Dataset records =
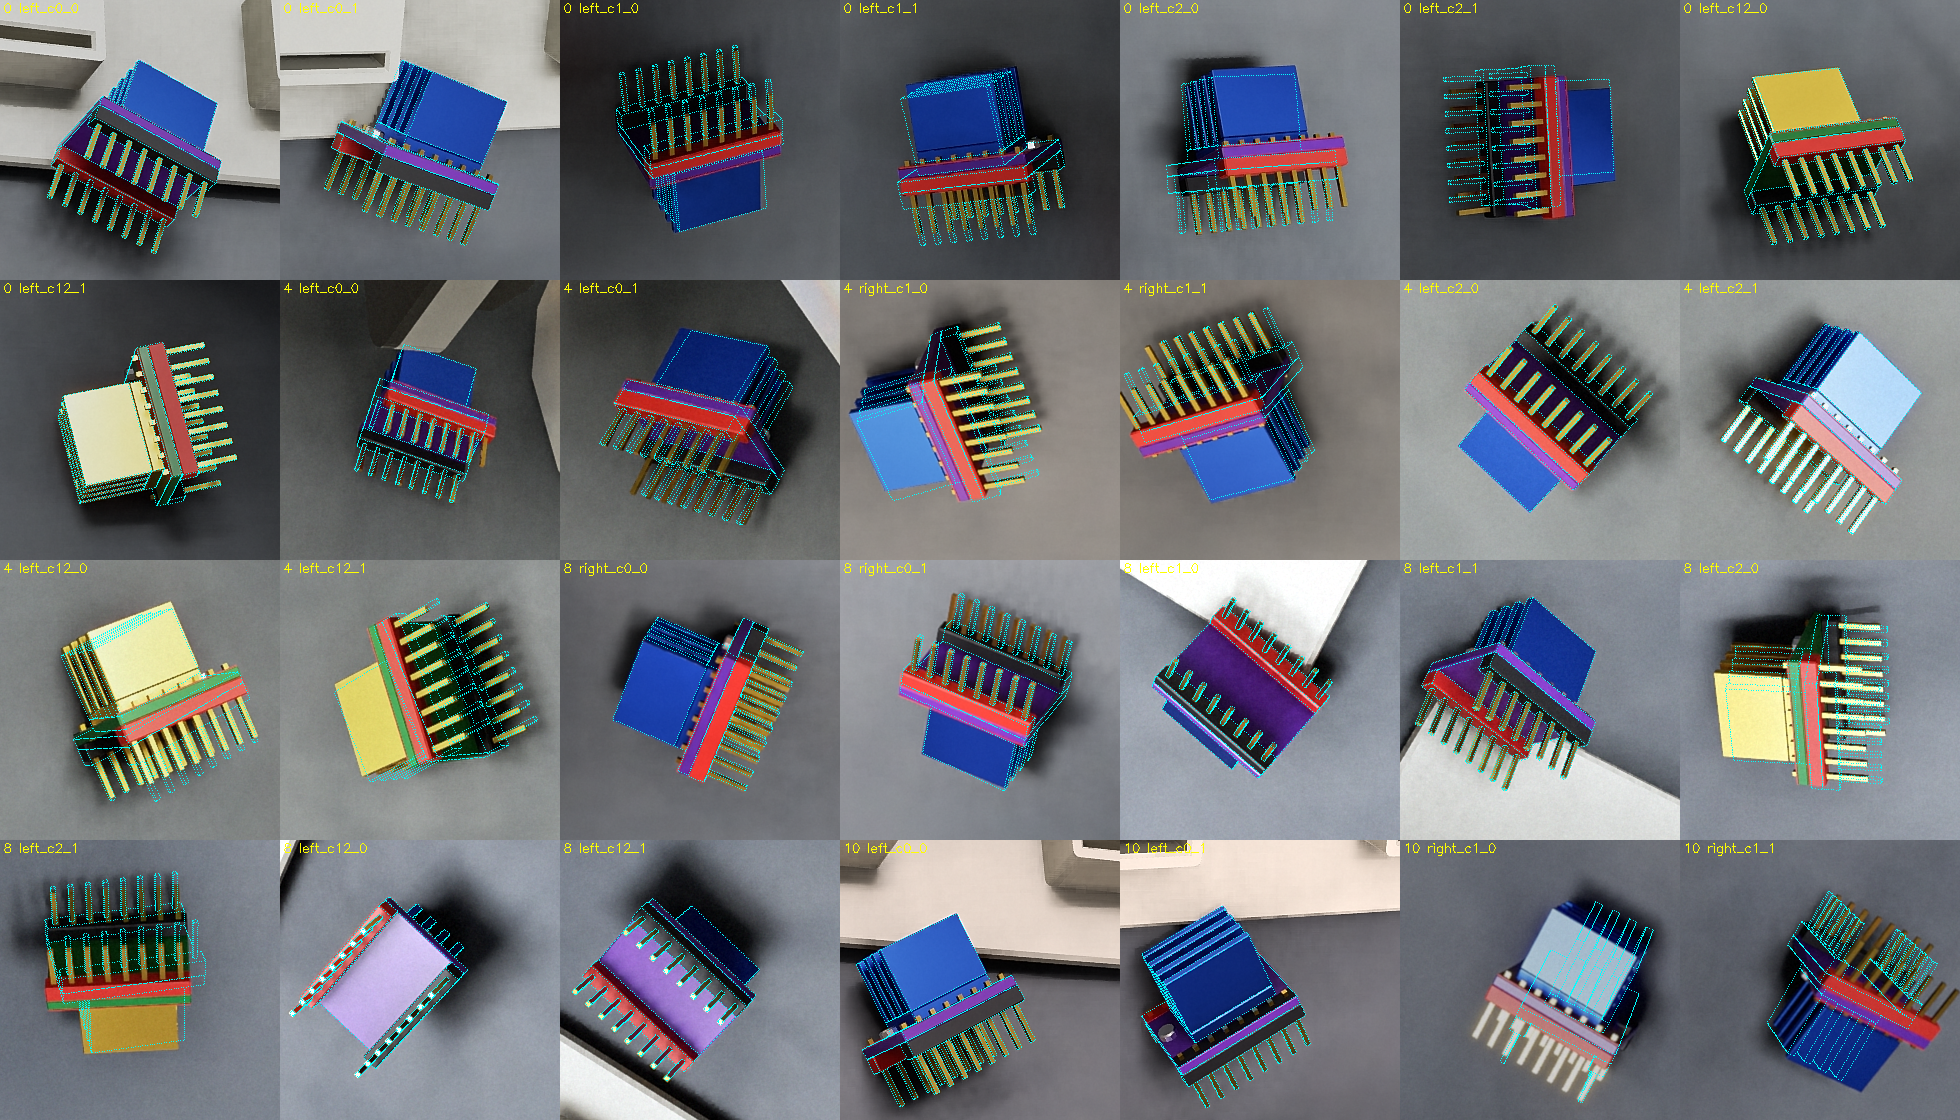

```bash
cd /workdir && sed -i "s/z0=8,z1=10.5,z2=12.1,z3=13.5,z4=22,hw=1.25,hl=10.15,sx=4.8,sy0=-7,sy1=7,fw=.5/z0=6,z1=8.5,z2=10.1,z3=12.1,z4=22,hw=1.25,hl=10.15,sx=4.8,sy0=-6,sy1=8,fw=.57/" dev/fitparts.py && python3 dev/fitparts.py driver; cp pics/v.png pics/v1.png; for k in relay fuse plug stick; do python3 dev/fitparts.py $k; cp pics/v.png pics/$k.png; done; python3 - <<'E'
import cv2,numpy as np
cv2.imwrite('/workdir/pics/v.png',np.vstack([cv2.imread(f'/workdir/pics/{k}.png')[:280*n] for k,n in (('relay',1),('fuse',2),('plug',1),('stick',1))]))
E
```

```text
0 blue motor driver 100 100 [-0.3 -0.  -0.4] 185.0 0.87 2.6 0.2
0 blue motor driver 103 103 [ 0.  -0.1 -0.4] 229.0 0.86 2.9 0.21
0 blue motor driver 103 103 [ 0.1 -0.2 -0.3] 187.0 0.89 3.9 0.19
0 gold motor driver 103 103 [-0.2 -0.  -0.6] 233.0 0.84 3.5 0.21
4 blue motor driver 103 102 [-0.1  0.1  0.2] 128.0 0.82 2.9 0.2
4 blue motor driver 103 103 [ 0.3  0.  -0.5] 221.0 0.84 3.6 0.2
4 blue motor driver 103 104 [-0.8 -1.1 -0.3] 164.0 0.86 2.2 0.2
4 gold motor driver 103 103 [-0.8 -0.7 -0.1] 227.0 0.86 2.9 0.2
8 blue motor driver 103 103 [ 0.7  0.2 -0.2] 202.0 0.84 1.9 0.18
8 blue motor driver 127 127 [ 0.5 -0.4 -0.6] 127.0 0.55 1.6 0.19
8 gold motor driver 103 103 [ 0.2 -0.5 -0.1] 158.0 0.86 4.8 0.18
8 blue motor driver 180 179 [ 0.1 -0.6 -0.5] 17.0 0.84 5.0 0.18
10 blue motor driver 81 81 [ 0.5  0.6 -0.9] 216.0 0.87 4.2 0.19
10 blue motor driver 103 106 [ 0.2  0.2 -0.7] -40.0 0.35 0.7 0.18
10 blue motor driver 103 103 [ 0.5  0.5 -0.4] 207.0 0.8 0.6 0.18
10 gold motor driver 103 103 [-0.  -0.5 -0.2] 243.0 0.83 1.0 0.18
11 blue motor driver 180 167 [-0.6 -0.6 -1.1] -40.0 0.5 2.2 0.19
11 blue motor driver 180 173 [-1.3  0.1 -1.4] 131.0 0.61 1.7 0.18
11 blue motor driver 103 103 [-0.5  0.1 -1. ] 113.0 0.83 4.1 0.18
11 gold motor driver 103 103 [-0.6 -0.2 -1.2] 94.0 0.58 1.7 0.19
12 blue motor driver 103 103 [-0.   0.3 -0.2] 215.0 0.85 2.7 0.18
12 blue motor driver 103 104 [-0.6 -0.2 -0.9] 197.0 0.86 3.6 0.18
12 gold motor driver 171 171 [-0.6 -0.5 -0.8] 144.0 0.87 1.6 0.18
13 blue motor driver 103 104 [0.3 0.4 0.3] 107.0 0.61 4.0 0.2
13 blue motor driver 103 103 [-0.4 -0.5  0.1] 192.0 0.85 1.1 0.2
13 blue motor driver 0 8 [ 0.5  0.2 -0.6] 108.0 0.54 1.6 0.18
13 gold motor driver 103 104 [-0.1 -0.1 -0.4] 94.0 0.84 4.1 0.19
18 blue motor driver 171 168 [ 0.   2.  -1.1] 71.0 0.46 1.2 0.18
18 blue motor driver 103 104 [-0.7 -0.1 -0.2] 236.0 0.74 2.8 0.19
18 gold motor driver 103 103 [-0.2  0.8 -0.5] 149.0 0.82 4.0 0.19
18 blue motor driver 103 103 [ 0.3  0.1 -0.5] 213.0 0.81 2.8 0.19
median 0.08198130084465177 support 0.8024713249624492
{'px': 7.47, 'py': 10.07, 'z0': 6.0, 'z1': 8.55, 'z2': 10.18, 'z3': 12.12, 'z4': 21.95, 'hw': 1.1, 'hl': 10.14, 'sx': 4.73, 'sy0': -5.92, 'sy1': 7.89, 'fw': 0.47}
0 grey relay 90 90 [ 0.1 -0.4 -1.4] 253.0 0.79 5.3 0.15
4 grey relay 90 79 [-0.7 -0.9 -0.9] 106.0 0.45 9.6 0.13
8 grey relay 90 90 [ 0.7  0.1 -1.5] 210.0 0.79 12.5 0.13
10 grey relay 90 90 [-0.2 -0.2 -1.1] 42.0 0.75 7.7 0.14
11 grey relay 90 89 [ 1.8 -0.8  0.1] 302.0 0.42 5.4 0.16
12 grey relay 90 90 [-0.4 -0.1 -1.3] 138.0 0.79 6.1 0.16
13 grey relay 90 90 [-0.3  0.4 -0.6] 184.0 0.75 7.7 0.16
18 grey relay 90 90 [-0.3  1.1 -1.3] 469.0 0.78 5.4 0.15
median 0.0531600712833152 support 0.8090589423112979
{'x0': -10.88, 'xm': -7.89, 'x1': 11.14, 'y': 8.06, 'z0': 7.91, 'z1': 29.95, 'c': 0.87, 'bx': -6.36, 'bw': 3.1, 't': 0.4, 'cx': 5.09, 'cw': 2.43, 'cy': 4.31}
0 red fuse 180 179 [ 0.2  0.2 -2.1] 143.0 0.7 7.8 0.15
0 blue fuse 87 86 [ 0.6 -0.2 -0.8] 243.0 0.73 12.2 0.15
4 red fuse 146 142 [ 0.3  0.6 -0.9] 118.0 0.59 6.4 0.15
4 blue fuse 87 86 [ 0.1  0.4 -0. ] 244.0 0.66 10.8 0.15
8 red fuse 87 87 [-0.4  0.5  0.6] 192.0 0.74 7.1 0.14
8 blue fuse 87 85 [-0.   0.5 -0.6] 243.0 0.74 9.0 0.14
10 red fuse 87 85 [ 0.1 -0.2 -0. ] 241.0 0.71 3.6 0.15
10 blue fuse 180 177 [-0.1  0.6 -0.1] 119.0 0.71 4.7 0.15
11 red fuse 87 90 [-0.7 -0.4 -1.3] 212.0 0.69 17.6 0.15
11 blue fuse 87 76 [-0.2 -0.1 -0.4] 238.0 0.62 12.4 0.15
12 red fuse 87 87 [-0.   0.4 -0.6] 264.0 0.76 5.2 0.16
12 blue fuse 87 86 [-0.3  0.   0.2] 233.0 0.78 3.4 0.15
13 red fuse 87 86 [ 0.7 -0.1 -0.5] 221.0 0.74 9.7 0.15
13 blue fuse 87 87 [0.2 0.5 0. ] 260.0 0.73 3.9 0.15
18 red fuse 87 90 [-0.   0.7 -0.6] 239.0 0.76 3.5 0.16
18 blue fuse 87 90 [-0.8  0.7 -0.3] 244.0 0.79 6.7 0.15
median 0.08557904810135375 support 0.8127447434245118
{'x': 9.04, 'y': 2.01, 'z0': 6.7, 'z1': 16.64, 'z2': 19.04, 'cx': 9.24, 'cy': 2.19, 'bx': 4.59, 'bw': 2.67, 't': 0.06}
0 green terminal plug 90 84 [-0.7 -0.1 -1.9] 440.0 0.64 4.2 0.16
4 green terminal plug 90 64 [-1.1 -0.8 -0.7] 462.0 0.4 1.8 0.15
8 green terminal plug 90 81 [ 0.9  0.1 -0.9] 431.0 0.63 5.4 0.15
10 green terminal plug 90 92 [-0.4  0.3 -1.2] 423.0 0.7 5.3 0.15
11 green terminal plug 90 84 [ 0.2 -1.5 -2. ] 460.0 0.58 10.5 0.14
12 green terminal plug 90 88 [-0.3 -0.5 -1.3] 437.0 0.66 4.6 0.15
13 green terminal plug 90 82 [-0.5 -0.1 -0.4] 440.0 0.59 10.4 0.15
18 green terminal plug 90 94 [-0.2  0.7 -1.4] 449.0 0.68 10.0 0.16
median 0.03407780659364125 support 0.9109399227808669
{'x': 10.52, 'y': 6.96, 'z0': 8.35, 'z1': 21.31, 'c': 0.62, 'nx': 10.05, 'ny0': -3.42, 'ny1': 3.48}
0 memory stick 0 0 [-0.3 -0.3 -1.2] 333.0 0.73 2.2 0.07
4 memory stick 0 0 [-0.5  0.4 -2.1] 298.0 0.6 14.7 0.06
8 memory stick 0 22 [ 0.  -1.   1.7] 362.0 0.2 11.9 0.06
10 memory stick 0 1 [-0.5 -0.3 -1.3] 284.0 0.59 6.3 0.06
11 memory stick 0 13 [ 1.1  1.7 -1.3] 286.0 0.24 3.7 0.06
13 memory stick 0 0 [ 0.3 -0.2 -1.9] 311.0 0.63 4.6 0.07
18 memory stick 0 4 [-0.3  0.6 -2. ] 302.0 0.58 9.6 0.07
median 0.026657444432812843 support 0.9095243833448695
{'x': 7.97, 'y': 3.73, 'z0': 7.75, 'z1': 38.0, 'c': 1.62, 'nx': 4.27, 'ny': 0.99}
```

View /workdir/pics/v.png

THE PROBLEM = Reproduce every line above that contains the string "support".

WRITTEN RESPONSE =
median 0.08198130084465177 support 0.8024713249624492
median 0.0531600712833152 support 0.8090589423112979
median 0.08557904810135375 support 0.8127447434245118
median 0.03407780659364125 support 0.9109399227808669
median 0.026657444432812843 support 0.9095243833448695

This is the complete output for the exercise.